What is an attending?

In a teaching hospital, the faculty member ultimately responsible for a patient’s care, supervising trainees at various stages, is the attending physician.

For short, we’re called “attendings.”

What is a neonatologist?

Short answer: A neonatologist is a critical-care physician for newborn babies. 

Longer answer: “Neonate” means “newborn” and “-ology” is “the study of.”  

The medical definition of “neonate” includes babies in their first 28 days of life, but some babies will stay in the NICU for many, many months before they go home.

Neonatologists “study” babies in that we oversee their medical care. Newborn intensive care is truly a multidisciplinary team endeavor. So, as the attending, I’m the one who gets to pay attention to everything that’s going on, listen to everyone’s perspective, and make sure that each baby’s care makes sense in their “big picture.”

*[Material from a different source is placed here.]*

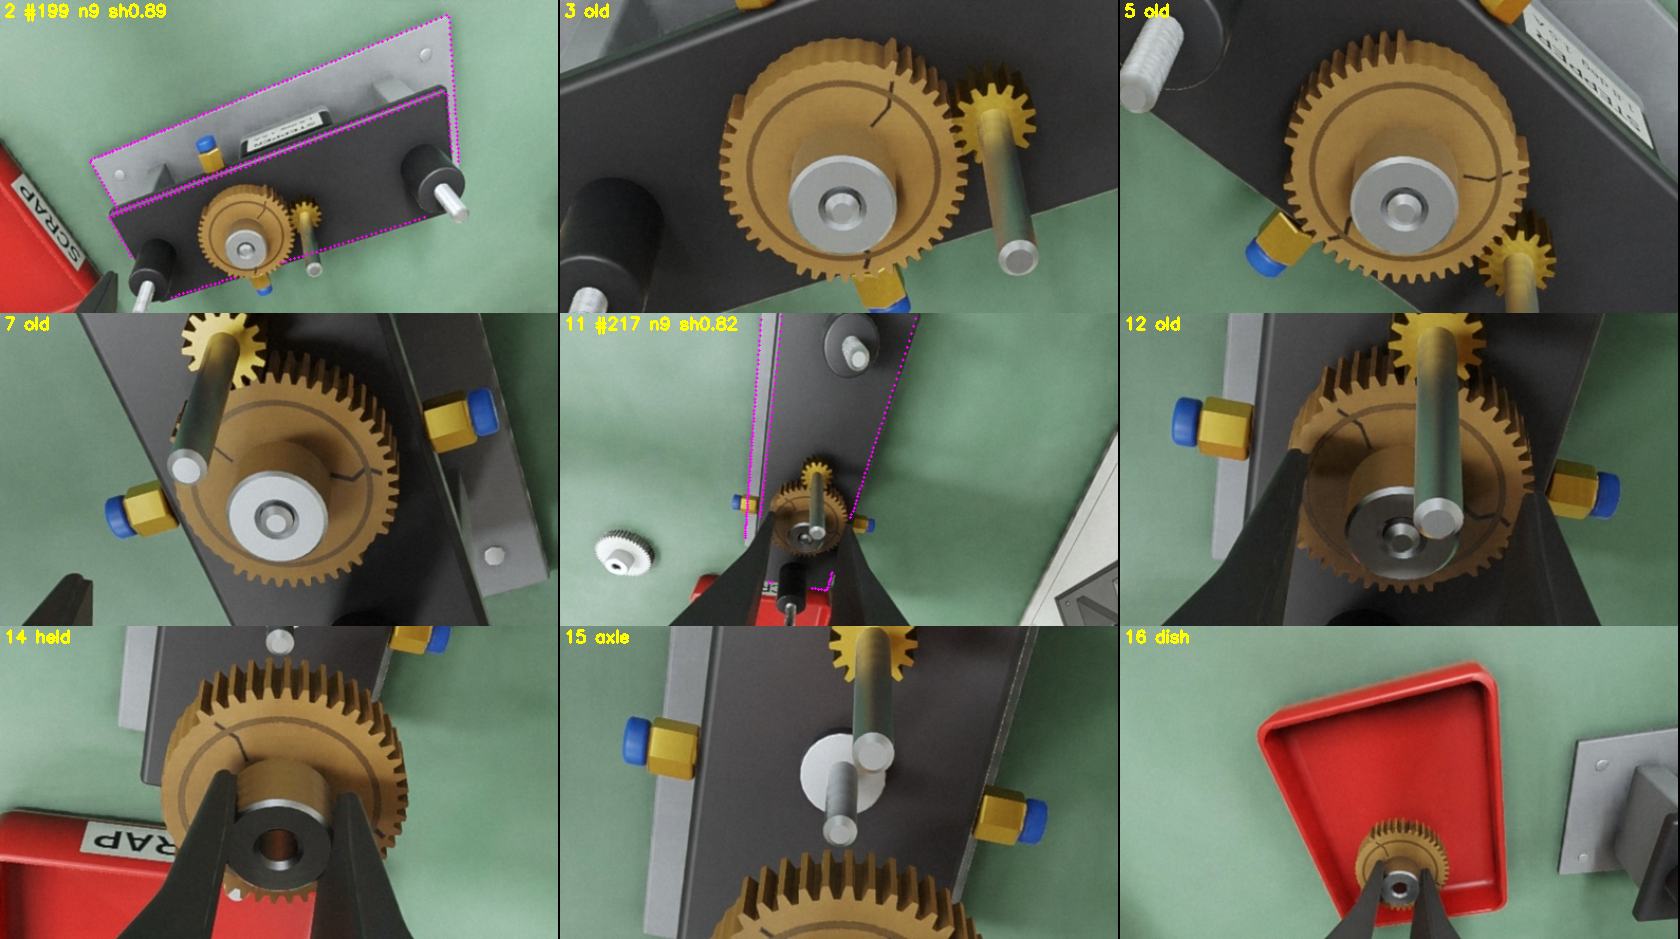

To become a neonatologist (in the US) usually takes — after completion of elementary, secondary, and undergraduate schooling— four years of medical school, three years of pediatric residency training, and three more years of neonatology fellowship training. That’s 10 years after graduating from college. Which means I was a few months shy of 32 when I finally finished training. And at that advanced age I finally started to realize two things. First—those pre-med expectations of eventually “knowing everything” were woefully inappropriate. And second—practicing medicine was really going to mean “practicing”. For the rest of my working life.  (Still coming to terms with that.)

What does “contemplative” mean?

“Contemplative spirituality is a way of seeing.  The English word contemplation comes from the Latin… [contemplare] …which means to look at, to gaze attentively, to mark out a space for observation. Contemplative practices are those that create margin to pay attention to and to observe our life.” - Phileena Heuertz in Mindful Silence: the Heart of Christian Contemplation (p. 7)

So it’s possible to be contemplative even in the NICU—or, really, anywhere. That’s the beauty.